Recientemente, alguien me envió un texto adornado con esta pregunta: “¿Cuándo vamos a volver a los fundamentos de la Fraternidad? ¿Cuándo vamos a tener la humildad de respetar el legado de su fundador?”
Creo que conozco un poco la Fraternidad —de la cual soy miembro desde hace 35 años— y creo tener por lo tanto derecho de recordar a todos que nuestros “fundamentos” están grabados en letras de oro en nuestros estatutos: “El objetivo de la Fraternidad es el sacerdocio y todo lo que a él se refiere, es decir, tal como Nuestro Señor Jesucristo lo quiso cuando dijo: Haced esto en memoria mía”. Este es el legado de nuestro fundador, y tales son nuestros “fundamentos”, no tenemos otros ni queremos tener otros. La Fraternidad no es un ejército levantado contra Roma, sino un ejército formado para la Iglesia.
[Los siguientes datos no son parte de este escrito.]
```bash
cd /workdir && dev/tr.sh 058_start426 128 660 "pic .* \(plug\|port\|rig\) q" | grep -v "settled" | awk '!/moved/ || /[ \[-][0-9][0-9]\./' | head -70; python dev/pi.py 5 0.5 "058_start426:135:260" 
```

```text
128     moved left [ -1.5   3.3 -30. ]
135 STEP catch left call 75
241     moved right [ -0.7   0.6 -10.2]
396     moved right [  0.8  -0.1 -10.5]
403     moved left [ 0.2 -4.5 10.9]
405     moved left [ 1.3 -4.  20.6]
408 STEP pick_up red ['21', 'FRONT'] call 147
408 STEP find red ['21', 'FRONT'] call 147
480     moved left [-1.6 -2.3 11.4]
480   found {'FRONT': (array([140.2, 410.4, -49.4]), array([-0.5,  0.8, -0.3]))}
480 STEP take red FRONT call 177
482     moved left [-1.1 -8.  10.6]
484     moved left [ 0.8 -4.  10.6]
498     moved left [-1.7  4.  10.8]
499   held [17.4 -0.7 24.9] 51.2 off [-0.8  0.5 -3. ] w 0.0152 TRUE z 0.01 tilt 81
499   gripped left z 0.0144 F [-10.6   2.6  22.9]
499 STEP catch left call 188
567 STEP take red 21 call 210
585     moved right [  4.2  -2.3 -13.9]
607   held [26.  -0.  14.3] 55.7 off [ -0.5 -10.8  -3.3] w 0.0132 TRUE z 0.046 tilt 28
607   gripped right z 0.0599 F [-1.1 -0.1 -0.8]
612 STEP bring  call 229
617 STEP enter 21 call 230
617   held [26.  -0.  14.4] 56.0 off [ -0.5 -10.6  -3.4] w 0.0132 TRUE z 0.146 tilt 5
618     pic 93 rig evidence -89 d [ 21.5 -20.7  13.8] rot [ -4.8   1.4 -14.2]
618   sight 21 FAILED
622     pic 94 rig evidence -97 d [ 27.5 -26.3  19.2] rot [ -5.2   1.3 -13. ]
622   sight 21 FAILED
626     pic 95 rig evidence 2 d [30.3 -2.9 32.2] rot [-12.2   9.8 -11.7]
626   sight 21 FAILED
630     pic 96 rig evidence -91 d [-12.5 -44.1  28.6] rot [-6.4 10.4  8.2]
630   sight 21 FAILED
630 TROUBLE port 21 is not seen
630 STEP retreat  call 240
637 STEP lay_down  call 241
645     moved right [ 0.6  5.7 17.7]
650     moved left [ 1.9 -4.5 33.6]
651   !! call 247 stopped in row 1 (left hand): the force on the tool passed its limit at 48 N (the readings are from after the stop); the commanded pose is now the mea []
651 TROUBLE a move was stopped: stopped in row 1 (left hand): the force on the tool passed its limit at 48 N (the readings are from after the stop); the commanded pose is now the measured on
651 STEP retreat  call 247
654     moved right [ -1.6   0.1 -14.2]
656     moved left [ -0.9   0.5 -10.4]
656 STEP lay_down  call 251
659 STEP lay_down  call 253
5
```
A continuación, él hace referencia al rechazo de Monseñor Lefebvre de proseguir el camino de un acuerdo en 1988. Y me citó a Monseñor Lefebvre: “Con el protocolo del 5 de mayo [de 1988] nosotros hubiésemos estado muertos muy pronto. No habríamos durado un año…”, todo esto, por supuesto, para advertirnos e invitarnos a rechazar toda oferta romana, lo que deberíamos hacer “bajo pena de muerte”.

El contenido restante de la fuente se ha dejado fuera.